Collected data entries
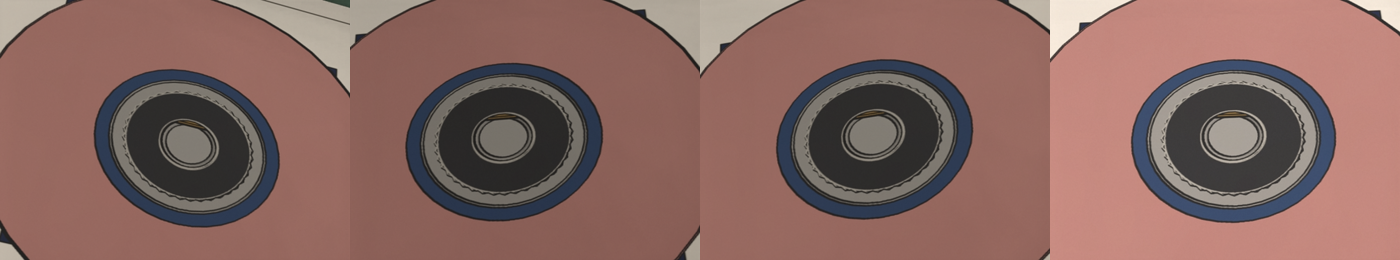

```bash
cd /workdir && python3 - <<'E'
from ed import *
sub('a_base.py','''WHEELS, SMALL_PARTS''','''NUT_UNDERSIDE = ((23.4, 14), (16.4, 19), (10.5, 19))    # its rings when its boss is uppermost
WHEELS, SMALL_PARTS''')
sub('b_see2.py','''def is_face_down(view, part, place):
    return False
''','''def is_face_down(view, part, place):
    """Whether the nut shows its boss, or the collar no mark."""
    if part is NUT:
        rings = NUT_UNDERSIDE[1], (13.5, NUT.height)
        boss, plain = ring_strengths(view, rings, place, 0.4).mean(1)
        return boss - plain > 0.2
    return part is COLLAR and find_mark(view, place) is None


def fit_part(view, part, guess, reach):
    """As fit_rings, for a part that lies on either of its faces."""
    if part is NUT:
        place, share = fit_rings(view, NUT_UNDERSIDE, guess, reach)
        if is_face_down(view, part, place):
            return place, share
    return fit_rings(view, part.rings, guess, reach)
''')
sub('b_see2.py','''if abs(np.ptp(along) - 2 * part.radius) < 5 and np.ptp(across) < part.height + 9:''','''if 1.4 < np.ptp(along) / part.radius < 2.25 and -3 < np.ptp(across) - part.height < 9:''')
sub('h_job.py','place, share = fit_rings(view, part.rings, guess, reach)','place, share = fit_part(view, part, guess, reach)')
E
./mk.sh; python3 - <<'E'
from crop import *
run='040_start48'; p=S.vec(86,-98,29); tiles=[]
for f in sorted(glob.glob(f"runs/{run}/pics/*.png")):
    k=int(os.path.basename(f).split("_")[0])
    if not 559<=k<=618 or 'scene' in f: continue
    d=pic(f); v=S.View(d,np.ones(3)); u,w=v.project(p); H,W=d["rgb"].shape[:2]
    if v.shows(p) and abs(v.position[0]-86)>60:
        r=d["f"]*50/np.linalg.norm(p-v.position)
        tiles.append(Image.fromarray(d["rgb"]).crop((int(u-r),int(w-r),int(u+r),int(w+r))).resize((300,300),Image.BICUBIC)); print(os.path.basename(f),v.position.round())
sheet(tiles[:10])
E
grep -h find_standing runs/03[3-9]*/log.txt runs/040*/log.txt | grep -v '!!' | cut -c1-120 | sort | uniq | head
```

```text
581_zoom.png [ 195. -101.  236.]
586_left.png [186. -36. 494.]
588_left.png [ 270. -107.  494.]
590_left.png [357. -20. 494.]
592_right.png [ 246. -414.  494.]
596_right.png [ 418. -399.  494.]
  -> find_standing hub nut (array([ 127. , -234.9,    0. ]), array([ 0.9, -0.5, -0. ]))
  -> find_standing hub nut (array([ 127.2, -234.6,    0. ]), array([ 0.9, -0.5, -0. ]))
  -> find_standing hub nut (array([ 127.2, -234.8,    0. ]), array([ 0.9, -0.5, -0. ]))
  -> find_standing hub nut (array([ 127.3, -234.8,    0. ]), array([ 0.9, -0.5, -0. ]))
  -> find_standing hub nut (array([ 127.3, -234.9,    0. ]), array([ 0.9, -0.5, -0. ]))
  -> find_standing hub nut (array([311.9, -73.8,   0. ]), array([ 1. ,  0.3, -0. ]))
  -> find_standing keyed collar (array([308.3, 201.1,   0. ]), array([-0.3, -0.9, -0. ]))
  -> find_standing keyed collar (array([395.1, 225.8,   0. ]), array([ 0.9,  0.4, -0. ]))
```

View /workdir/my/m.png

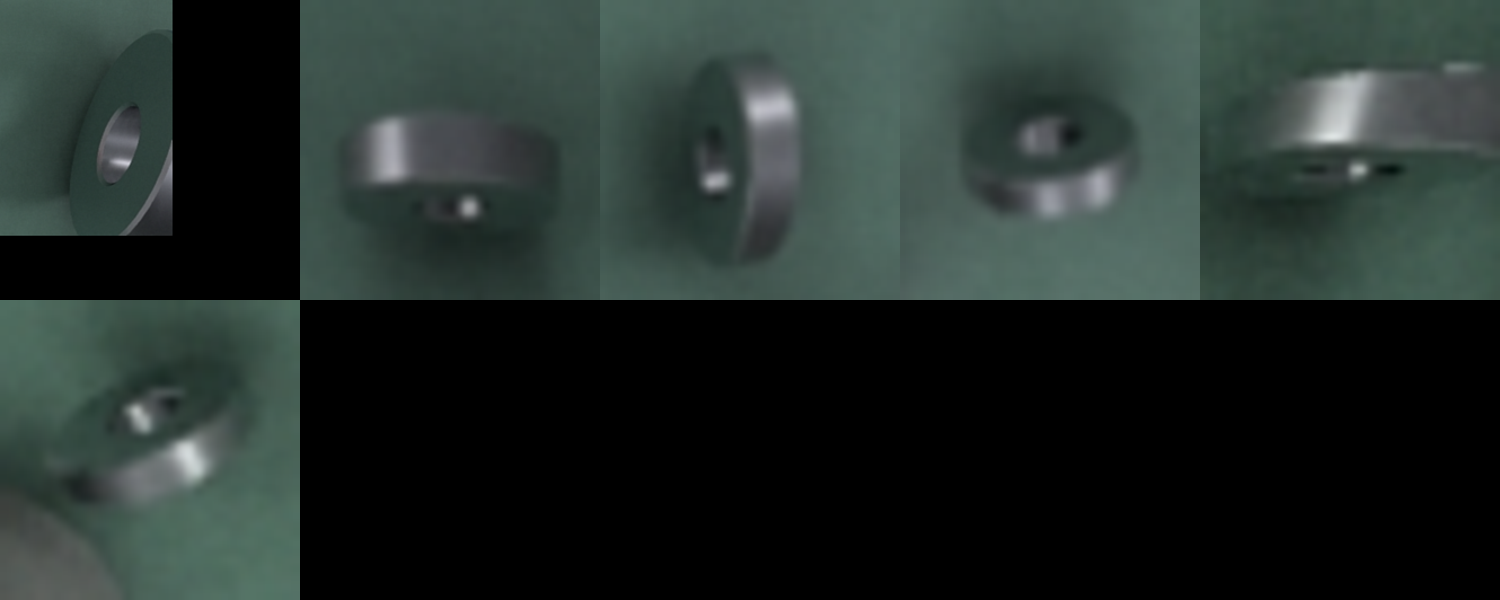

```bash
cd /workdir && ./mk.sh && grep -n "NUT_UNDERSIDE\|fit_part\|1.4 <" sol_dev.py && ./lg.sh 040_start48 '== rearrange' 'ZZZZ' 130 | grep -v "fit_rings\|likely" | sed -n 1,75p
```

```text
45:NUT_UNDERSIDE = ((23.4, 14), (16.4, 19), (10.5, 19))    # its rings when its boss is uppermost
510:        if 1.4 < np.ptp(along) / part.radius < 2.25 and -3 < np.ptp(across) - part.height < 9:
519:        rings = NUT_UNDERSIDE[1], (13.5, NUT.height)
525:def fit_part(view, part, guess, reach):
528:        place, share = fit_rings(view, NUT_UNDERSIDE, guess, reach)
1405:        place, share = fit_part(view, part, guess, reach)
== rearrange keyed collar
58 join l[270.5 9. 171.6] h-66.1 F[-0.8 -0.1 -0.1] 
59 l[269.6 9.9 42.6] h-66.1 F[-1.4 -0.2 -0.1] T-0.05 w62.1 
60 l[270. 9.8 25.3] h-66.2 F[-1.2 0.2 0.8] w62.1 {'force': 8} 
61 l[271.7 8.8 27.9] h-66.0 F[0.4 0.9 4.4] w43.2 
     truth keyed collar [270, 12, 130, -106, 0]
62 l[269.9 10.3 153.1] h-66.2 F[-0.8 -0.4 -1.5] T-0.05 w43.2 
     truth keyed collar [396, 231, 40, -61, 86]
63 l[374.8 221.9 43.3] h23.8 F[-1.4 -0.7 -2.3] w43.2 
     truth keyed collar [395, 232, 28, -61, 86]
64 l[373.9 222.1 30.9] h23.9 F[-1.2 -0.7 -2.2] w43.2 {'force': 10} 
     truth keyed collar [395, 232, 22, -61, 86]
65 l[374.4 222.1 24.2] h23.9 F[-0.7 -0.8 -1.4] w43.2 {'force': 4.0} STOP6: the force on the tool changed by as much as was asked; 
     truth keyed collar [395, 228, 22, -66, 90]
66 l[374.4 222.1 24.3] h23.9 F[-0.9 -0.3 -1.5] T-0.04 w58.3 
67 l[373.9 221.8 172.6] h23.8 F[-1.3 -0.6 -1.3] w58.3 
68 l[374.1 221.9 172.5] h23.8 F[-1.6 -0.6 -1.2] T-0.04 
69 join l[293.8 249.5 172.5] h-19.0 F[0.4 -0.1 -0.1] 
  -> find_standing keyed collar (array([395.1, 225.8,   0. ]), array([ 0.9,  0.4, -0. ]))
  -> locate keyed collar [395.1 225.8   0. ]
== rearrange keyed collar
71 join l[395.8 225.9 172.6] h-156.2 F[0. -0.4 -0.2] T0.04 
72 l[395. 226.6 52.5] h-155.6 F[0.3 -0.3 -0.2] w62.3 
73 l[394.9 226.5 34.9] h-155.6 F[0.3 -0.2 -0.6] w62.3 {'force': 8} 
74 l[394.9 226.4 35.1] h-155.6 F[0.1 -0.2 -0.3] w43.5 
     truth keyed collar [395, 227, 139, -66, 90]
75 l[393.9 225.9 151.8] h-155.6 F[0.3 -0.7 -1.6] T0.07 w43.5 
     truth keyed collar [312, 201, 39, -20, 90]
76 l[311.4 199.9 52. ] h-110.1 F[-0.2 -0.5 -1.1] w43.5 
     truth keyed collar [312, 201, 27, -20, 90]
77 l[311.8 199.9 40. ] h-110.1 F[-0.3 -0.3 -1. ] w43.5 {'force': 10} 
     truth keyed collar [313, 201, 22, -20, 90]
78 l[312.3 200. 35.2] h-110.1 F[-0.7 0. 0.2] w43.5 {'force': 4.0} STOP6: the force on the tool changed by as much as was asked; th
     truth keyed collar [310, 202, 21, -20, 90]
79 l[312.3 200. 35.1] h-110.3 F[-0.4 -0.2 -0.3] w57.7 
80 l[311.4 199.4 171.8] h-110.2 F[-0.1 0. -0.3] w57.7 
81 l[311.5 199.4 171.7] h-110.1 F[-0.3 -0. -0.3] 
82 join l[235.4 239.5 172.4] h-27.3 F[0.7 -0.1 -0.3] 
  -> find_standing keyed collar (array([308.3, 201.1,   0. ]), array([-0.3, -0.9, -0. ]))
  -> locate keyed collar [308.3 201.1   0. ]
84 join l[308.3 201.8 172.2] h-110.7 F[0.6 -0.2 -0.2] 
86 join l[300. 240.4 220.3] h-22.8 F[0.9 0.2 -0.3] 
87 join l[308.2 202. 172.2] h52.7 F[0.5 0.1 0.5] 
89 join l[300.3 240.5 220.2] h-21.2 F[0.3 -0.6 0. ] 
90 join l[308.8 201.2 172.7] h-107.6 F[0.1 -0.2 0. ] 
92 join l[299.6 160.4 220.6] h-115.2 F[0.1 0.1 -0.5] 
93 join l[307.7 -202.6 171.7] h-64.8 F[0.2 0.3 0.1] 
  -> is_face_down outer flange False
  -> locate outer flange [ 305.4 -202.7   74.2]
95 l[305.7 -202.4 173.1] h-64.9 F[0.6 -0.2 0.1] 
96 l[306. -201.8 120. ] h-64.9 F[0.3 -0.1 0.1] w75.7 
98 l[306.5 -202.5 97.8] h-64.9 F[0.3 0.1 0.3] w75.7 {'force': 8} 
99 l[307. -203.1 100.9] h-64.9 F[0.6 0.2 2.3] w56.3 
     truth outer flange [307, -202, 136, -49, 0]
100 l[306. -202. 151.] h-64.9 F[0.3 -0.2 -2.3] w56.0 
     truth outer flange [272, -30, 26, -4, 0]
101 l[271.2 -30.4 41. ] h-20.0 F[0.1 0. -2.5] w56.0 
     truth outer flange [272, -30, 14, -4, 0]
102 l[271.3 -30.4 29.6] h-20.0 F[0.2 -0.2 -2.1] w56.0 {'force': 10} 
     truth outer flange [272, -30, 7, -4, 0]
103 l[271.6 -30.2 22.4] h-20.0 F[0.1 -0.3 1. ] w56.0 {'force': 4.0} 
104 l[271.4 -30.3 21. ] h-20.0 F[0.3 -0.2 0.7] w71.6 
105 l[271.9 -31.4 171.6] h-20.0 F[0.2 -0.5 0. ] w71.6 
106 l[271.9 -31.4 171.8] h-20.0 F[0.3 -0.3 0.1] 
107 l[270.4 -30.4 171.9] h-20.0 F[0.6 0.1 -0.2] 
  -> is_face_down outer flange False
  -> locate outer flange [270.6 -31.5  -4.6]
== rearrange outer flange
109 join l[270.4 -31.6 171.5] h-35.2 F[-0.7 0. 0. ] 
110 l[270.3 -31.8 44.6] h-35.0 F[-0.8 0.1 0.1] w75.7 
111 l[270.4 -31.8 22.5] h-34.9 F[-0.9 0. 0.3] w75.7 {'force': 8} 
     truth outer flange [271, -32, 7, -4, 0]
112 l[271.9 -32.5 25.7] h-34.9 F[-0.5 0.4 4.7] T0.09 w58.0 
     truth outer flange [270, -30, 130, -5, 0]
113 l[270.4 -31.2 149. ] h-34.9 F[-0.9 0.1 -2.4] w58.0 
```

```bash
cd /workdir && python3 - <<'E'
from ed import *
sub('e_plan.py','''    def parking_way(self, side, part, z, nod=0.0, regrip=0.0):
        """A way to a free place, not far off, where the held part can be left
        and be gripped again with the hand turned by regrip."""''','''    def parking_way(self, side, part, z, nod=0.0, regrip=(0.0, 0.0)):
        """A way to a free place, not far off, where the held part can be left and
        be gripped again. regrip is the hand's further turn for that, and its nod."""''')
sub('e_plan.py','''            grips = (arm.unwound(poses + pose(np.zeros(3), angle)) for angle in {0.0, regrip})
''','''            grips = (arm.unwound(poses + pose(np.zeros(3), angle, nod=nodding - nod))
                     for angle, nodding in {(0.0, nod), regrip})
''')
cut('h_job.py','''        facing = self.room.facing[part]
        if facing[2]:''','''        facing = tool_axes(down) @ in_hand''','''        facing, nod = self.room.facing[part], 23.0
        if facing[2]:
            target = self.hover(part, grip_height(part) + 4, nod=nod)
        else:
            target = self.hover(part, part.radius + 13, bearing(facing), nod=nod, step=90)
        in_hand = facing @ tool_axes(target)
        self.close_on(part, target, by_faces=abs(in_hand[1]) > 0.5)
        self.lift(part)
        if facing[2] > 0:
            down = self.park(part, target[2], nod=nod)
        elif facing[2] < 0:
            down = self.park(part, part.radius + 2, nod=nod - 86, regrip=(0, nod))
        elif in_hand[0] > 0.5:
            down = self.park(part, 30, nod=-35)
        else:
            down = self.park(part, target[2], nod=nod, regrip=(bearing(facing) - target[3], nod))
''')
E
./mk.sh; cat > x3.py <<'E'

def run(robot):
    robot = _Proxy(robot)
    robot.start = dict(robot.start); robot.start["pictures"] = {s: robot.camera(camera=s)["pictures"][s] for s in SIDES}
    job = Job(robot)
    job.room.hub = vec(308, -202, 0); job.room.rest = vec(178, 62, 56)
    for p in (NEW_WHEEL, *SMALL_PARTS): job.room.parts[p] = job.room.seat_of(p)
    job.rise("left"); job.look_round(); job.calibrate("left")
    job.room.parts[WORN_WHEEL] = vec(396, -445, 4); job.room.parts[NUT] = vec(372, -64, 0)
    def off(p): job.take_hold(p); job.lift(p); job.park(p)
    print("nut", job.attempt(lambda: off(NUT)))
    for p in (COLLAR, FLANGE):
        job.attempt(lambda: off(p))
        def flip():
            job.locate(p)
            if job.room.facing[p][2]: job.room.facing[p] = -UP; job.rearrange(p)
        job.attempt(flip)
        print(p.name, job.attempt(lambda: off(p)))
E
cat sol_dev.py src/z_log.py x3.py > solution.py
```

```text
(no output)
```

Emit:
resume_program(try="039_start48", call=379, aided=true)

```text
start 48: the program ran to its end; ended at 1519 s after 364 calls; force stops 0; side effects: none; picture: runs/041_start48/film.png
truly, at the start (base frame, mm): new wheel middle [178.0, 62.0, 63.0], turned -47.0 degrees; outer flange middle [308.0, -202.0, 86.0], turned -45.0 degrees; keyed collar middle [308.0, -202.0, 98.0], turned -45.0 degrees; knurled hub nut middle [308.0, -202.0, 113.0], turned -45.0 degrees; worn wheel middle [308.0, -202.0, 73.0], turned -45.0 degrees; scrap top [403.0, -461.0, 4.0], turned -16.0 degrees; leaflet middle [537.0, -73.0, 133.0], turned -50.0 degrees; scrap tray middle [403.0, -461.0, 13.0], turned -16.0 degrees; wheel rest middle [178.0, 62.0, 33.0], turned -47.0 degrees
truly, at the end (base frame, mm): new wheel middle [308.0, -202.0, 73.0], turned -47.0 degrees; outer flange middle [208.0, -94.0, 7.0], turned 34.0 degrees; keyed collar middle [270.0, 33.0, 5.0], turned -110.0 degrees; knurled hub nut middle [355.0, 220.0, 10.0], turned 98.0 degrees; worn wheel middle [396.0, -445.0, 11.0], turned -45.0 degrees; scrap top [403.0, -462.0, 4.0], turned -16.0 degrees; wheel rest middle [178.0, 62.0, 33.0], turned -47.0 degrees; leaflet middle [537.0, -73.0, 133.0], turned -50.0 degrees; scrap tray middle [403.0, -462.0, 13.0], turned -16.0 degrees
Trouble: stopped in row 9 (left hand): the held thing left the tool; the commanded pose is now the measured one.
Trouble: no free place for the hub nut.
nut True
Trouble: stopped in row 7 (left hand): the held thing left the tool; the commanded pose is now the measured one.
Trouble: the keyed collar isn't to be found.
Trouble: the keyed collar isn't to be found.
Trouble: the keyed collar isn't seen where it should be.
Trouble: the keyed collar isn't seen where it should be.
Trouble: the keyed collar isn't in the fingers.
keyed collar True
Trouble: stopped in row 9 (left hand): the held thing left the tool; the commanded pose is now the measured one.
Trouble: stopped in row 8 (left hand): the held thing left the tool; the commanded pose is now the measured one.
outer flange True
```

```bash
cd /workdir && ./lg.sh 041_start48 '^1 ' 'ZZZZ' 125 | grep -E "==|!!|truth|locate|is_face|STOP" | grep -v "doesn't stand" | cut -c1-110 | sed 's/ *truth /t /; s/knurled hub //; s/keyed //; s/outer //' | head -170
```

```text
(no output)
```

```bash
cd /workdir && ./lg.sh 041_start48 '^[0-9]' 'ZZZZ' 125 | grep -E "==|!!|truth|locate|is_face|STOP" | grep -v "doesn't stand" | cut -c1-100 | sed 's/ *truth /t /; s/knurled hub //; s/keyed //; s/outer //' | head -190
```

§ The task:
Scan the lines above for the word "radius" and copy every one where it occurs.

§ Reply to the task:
sub('b_see2.py','''if abs(np.ptp(along) - 2 * part.radius) < 5 and np.ptp(across) < part.height + 9:''','''if 1.4 < np.ptp(along) / part.radius < 2.25 and -3 < np.ptp(across) - part.height < 9:''')
510:        if 1.4 < np.ptp(along) / part.radius < 2.25 and -3 < np.ptp(across) - part.height < 9:
            target = self.hover(part, part.radius + 13, bearing(facing), nod=nod, step=90)
            down = self.park(part, part.radius + 2, nod=nod - 86, regrip=(0, nod))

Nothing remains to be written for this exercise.